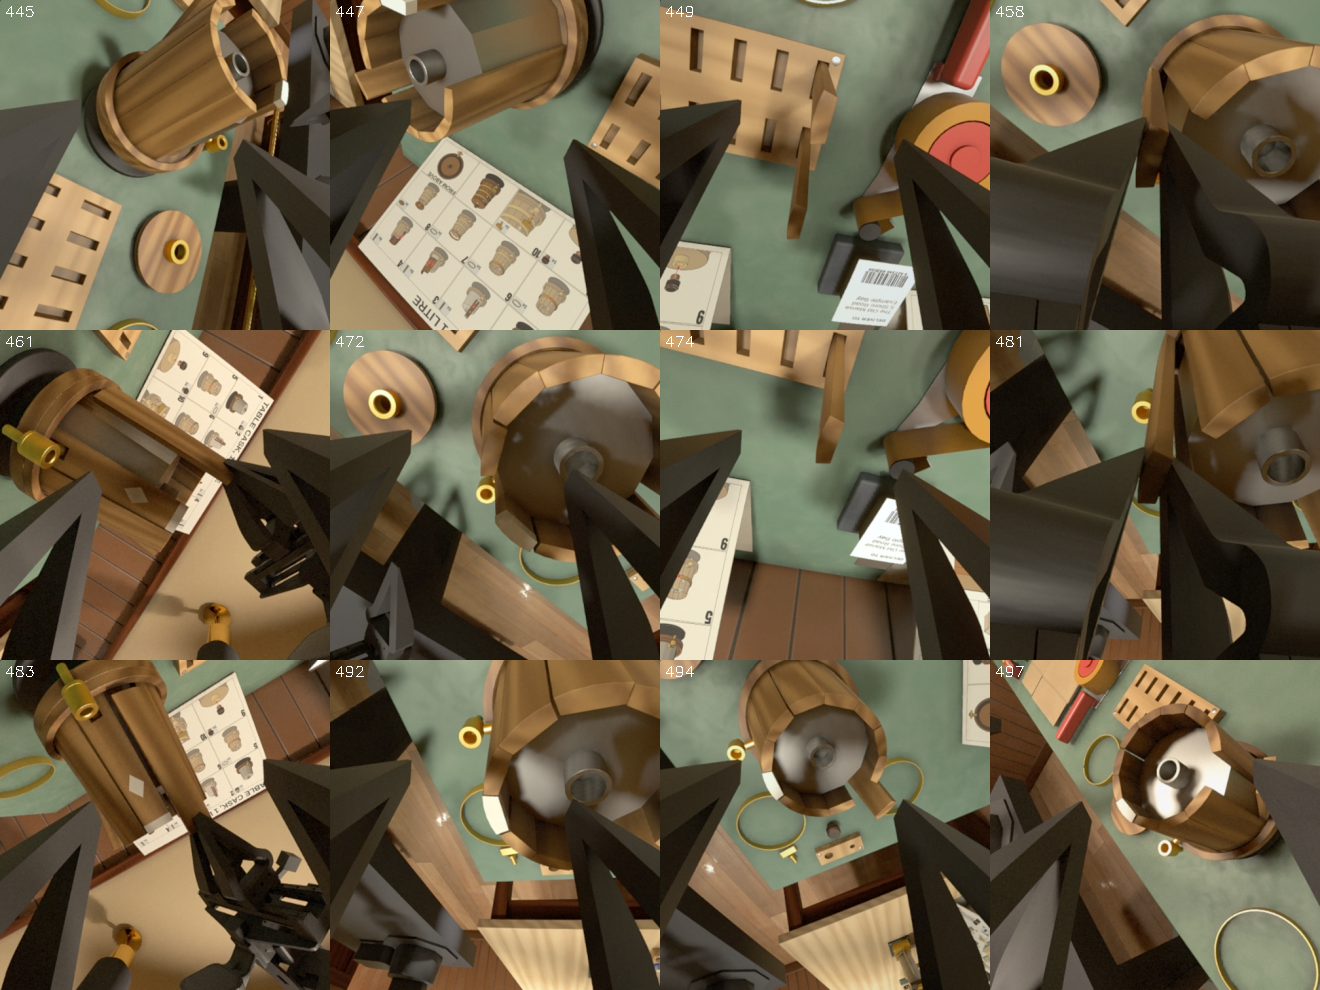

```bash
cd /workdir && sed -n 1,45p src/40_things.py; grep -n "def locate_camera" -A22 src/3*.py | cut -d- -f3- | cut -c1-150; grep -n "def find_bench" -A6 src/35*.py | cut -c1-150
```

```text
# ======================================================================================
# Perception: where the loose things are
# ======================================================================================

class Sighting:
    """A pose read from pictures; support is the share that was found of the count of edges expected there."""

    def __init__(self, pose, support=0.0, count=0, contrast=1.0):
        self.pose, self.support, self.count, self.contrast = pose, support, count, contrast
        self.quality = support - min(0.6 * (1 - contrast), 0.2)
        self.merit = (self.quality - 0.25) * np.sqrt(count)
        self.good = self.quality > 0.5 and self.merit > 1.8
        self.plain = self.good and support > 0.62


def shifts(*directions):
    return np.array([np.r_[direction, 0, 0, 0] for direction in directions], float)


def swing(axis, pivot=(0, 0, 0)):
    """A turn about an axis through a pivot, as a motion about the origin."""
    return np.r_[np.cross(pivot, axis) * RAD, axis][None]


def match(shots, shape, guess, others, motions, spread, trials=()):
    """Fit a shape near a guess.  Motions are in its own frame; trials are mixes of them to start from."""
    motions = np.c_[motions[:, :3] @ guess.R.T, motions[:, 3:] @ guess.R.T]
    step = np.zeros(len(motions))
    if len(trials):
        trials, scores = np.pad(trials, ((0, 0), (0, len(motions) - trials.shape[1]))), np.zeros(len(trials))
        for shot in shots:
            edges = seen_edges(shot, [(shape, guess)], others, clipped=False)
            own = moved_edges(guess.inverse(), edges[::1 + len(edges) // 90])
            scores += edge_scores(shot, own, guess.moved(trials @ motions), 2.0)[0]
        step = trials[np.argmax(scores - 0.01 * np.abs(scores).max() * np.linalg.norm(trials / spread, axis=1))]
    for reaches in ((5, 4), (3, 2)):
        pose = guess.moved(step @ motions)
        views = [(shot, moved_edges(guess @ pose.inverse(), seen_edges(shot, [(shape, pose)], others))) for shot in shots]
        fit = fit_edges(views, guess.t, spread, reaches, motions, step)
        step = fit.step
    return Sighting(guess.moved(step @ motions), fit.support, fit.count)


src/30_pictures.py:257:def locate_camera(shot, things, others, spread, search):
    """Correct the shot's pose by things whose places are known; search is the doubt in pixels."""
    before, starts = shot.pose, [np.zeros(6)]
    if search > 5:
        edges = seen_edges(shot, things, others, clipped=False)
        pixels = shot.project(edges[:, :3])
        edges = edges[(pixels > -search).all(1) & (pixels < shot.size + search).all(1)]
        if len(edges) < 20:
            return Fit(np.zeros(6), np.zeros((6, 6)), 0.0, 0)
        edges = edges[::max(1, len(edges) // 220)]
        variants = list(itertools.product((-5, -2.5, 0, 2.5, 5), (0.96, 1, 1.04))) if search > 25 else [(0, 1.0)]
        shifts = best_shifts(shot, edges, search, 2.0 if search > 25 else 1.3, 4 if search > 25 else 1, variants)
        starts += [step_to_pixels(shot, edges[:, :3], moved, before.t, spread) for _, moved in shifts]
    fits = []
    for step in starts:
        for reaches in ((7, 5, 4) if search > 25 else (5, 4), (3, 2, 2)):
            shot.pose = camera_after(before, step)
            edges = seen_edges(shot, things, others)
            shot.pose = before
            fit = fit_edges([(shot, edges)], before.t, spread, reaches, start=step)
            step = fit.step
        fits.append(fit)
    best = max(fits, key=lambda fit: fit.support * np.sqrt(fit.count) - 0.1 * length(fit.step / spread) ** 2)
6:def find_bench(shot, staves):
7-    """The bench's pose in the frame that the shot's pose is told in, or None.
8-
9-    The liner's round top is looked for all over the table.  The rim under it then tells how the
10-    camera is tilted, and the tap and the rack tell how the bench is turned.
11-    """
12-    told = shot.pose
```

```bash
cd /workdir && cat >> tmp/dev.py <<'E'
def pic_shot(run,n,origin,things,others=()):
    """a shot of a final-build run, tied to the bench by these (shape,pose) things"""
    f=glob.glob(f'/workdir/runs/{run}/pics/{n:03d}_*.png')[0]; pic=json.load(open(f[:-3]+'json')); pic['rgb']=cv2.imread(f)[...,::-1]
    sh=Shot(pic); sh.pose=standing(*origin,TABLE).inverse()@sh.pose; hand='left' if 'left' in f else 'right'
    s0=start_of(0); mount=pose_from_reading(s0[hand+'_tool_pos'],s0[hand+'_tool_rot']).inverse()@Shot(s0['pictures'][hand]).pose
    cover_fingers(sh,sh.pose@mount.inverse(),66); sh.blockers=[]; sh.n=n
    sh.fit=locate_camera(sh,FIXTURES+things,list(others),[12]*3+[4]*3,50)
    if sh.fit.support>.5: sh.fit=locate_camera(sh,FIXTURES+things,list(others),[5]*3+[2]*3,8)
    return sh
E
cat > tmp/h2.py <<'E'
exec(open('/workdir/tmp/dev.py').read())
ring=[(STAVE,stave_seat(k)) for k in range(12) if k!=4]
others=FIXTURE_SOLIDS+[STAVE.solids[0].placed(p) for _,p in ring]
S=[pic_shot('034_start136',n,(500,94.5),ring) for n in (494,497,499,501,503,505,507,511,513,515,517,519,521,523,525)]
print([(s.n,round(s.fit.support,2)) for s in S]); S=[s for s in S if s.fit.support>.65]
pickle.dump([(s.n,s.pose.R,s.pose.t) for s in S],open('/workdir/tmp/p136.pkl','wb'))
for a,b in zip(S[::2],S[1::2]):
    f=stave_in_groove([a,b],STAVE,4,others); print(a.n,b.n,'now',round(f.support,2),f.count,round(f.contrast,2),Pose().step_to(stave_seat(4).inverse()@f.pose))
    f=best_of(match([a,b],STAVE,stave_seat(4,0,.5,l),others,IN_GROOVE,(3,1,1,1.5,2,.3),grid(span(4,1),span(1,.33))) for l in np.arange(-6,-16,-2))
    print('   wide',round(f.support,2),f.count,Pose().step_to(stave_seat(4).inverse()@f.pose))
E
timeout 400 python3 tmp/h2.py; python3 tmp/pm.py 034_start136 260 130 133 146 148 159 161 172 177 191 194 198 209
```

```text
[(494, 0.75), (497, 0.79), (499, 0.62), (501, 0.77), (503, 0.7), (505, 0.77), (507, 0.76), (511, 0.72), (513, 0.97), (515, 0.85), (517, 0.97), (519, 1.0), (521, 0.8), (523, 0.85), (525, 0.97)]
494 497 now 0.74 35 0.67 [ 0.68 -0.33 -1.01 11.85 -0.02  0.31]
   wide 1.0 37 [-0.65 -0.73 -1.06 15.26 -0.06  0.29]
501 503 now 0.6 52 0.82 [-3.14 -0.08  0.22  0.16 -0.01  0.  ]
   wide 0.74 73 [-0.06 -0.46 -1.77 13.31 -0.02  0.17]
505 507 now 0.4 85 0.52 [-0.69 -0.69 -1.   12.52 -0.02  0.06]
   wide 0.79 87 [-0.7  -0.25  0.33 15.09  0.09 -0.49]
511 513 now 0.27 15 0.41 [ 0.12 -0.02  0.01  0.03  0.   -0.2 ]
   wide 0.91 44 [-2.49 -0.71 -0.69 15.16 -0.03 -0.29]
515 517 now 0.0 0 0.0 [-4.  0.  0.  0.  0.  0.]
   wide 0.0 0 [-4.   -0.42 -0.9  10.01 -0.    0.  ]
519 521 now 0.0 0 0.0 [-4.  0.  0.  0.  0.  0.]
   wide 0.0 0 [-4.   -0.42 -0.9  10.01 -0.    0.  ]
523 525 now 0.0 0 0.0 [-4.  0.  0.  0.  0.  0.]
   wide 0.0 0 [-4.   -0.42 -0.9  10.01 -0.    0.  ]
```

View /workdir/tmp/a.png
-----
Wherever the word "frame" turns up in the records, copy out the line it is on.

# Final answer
    """Fit a shape near a guess.  Motions are in its own frame; trials are mixes of them to start from."""
7-    """The bench's pose in the frame that the shot's pose is told in, or None.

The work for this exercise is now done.